– В поселке много пустых домов? – поинтересовался Трубадур.
– «В поселке»! – рассмеялся Стервятник. – Ты разве не ищешь Город?
– Ищу, – кивнул Трубадур.
– Тогда я первый говорю тебе: ты нашел то, что искал, – радостно сообщил Стервятник и растворился в клубах дыма.

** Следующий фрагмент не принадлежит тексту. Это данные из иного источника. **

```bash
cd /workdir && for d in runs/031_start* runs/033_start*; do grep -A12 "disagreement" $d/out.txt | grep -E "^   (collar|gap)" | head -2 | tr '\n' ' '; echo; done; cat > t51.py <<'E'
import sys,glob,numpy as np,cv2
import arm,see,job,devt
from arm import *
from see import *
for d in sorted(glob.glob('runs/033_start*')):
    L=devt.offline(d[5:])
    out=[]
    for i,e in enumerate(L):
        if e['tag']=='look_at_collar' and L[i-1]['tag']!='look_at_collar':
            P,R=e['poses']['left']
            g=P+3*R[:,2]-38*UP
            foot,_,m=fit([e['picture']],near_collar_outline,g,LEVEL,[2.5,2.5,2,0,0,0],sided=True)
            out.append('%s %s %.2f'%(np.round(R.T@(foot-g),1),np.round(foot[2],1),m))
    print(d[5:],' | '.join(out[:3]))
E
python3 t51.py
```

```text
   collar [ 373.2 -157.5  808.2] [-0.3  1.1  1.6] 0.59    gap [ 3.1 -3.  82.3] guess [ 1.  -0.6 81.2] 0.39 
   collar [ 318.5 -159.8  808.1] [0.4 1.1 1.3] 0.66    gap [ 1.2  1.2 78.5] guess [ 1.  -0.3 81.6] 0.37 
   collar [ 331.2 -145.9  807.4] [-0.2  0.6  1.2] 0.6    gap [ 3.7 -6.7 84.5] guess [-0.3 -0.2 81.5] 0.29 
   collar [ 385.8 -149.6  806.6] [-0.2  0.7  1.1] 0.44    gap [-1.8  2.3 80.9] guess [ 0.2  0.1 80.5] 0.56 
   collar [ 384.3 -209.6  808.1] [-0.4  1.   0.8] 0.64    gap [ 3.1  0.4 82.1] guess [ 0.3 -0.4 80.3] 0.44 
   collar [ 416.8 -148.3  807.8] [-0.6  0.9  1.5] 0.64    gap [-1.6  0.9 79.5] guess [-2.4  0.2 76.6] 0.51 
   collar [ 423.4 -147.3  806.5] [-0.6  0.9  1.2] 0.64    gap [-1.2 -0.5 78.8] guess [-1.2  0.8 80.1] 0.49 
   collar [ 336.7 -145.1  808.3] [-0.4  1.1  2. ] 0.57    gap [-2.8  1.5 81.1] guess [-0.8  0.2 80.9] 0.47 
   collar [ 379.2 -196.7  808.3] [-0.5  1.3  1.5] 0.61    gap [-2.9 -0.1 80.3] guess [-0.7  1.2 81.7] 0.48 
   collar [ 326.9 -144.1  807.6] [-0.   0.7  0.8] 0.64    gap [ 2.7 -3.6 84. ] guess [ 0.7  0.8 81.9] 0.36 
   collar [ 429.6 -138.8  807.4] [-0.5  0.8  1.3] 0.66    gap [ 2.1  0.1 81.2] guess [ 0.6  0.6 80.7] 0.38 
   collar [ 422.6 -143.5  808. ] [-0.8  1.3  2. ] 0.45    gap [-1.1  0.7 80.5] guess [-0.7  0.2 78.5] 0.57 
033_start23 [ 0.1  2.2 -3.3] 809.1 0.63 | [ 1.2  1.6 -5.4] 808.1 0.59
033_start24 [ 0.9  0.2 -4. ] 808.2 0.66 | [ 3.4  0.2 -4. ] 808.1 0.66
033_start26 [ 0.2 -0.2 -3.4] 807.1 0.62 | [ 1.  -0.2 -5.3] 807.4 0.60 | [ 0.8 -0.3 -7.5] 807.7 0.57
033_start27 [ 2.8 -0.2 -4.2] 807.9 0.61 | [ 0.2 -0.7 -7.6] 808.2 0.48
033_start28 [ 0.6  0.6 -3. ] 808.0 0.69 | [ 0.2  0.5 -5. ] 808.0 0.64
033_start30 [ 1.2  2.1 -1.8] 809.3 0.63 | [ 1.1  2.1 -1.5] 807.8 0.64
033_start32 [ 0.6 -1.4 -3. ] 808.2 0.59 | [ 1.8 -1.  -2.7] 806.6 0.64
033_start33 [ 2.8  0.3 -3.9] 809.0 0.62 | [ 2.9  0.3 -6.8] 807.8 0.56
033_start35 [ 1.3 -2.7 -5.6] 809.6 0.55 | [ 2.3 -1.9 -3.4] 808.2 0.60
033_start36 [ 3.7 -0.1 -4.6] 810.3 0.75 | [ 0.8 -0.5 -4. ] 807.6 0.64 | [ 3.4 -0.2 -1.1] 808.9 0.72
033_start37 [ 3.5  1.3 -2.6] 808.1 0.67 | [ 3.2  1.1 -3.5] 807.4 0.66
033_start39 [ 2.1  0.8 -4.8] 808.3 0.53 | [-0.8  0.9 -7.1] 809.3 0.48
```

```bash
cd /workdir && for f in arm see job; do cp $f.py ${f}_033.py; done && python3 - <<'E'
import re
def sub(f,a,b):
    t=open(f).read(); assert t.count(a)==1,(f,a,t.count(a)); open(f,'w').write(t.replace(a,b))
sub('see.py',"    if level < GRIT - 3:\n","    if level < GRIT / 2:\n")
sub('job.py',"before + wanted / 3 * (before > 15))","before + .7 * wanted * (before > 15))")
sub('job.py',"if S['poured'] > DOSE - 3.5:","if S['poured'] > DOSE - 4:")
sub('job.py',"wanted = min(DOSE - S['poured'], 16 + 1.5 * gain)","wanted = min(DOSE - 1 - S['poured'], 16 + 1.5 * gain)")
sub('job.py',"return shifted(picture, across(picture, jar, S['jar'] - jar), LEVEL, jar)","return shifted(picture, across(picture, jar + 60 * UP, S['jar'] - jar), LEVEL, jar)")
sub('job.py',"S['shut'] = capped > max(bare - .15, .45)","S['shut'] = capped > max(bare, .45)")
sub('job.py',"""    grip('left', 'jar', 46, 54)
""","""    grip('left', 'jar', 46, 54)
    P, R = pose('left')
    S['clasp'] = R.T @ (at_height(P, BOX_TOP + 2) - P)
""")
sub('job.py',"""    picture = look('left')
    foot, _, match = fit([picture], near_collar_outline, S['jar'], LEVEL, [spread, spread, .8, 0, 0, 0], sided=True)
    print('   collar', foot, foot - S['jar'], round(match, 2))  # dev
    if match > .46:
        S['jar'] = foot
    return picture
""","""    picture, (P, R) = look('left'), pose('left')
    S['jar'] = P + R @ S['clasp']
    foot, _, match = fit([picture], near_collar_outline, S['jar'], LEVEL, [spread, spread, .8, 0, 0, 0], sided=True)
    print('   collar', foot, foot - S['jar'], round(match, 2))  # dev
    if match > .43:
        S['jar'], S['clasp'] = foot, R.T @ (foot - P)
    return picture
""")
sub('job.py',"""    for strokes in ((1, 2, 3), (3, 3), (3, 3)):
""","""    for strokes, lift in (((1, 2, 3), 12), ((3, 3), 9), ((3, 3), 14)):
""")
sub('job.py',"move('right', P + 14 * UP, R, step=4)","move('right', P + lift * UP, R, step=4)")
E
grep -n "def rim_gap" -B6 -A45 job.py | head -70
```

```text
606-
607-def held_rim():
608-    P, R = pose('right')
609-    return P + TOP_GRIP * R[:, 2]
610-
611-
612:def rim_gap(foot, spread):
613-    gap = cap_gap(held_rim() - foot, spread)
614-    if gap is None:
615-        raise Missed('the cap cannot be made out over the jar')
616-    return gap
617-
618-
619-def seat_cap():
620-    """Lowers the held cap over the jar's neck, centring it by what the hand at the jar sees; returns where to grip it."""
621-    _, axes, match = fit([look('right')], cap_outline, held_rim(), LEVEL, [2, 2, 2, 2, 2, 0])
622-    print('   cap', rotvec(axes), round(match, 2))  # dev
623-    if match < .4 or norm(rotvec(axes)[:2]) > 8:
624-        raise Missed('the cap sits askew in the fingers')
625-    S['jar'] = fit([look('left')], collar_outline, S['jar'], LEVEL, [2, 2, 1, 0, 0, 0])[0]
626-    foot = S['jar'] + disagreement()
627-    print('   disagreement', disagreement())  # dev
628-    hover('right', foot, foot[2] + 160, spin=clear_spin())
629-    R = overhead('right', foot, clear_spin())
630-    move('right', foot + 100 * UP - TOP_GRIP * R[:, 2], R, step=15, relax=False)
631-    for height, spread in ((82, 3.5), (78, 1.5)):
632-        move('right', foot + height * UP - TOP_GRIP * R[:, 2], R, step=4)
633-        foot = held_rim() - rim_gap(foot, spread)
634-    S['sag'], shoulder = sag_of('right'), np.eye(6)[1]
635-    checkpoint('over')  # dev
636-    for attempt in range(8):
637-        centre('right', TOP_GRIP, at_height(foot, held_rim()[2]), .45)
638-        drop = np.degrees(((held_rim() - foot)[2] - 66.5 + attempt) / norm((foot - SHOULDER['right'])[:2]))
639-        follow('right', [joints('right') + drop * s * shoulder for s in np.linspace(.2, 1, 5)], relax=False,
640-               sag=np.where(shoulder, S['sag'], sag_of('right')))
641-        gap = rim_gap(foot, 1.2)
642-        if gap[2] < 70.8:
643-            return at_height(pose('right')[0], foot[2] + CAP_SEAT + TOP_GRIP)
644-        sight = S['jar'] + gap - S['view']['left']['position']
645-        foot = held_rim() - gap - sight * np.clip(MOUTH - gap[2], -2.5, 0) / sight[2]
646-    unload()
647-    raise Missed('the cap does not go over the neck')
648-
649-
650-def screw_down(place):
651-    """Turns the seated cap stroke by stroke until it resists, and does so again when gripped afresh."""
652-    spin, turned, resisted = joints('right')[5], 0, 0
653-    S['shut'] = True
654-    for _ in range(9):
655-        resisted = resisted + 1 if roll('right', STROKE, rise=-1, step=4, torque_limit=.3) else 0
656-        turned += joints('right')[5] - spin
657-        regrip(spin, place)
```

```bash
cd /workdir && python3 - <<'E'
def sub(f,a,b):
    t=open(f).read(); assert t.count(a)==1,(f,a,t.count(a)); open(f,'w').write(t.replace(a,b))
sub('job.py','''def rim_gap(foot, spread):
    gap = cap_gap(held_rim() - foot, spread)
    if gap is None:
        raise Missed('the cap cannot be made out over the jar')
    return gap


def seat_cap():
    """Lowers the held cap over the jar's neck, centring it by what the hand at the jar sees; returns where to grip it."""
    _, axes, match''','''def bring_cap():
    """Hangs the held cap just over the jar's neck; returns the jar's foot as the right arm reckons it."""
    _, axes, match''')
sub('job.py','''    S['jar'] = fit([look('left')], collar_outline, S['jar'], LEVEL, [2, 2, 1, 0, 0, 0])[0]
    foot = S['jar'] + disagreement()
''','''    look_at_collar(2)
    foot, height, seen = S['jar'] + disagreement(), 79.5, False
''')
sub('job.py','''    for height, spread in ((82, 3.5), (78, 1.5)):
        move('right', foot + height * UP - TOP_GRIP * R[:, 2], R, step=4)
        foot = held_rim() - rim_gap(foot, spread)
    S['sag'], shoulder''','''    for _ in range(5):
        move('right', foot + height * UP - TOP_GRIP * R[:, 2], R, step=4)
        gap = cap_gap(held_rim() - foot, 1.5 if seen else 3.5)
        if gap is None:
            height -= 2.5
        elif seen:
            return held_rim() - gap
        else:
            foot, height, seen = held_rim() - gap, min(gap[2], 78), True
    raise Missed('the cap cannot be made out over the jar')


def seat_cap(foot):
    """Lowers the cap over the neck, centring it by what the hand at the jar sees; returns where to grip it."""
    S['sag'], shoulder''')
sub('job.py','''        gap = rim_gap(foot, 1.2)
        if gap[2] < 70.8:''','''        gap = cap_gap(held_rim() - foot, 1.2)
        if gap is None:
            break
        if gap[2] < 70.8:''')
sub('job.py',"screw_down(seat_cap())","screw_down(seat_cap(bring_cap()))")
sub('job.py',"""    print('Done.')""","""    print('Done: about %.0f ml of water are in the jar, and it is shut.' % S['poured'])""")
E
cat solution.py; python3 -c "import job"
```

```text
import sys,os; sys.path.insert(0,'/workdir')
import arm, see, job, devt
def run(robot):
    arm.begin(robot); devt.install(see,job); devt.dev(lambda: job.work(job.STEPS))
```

Была бы это новость – Трубадур бы удивился. Может, расплакался. Театрально обнял бы Стервятника. Провозгласил бы тост за Город, к которому шел. Но он знал. Уже тогда, в хромом ночном беге по равнине навстречу радужному зареву, – знал. В битве с дикими псами за пару часов до этого – уже знал. Месяцем ранее, в Долине Слез, – тоже знал. В Мертвой деревне – тоже знал. Весь долгий путь вдоль Немого хребта – знал. С той самой базарной площади, где он пел о Городе, а потом, собрав мелочь и кое-какую снедь – плату за выступление, вышел вслед за Солнцем в сторону хвоста Дракона, чтобы не прерывать путь, пока не найдет Город, о котором пел. Уже тогда он знал, что будет здесь, и вот он здесь.
– Если это тот самый Город, тогда почему тут вообще есть пустые дома? – спросил Трубадур. – Разве не сплошным потоком идут к вам страждущие, разве не тянутся длинной вереницей сюда голодные, нищие, больные, авантюристы?
– Все в точку, все о тебе: голодный нищий больной авантюрист! – снова рассмеялся Стервятник. – Не хмурься, не хочу обидеть. Сам пришел сюда именно таким. Даже пострашнее тебя выглядел. Прятался от сфинкса в пещере на склоне. Ход завалил, чтобы до меня не добрался. Потом плутал лабиринтами наощупь. Видимо, там, в темноте пещер, меня и пробрало какой-то древней хворью. Когда на свет выбрался, то вид у меня был, словно я неделю под кислотным ливнем стоял. Кожа струпьями пошла, язвы мокрые, волосы так и лезут. В глазах муть, только контуры и различаю. Не помню, как до трактира этого добрался. Ворчун три дня выхаживал, уйму пилюль на меня извел. Правда, Ворчун?
– Было дело, – пробурчал хмурый трактирщик.
– А сколько таких осталось в пещерах сфинксов, в воронках могильщиков, в желудках диких псов? – продолжил Стервятник со вздохом. – Так что многие идут, далеко не многие доходят. А главное – никто не возвращается потом. Иначе давно бы все поселения вокруг на год пути были бы оставлены. Но все странствия – в одну сторону, от головы к хвосту.
– Кто-то все же вернулся, – сказал Трубадур. – Иначе не было бы песен и сказаний.
– Если кто и вернулся, то вряд ли был щедр на рассказы, – заметил Стервятник. – Все, что ты слышал о Городе из песен, мало похоже на то, что увидишь здесь.
– Все равно иначе представлял, – признался Трубадур. – Город – это сказка, мечта, а мечта должна быть яркой, веселой, многолюдной.
– Сходи на площадь, вечером у Ворот увидишь много… людей, – Стервятник переместил чубук трубки в угол рта, отчего лицо его словно скривилось в брезгливой в гримасе. – А если бы ты мог заглянуть за Ворота, Трубадур, то встретил бы там всех, кто нашел этот Город с первого дня его явления. Вот такую песню я бы с удовольствием послушал, Трубадур. И не только я. Если бы ты спел нам о том, что там, за Воротами, то тебя закидали бы золотыми монетами. Либо закидали бы камнями. Тут уж трудно угадать. Но равнодушных слушателей такая песня точно бы не оставила.
– Расскажи мне о Городе. Начни с того, почему вы сами не можете заглянуть за Ворота, – попросил Трубадур.
– Можем, – Стервятник отмахнулся трубкой. – Однако из меня никудышный рассказчик. Скоро сам разберешься, на то ты и Трубадур. А я лучше попрошу нам еще эля у Ворчуна. В этот раз уже за мой счет.
– Погоди, – остановил Трубадур. – Не хочу налегать на эль. Давно не ел досыта, ночь бессонная – развезет со второй кружки, потом себя не соберу. А мне выступать сегодня. До выступления нужно Город обойти, понять, что тут к чему, для кого петь, о чем рассказывать. Эль у Ворчуна слишком густой и крепкий, никогда и нигде раньше такой не пробовал.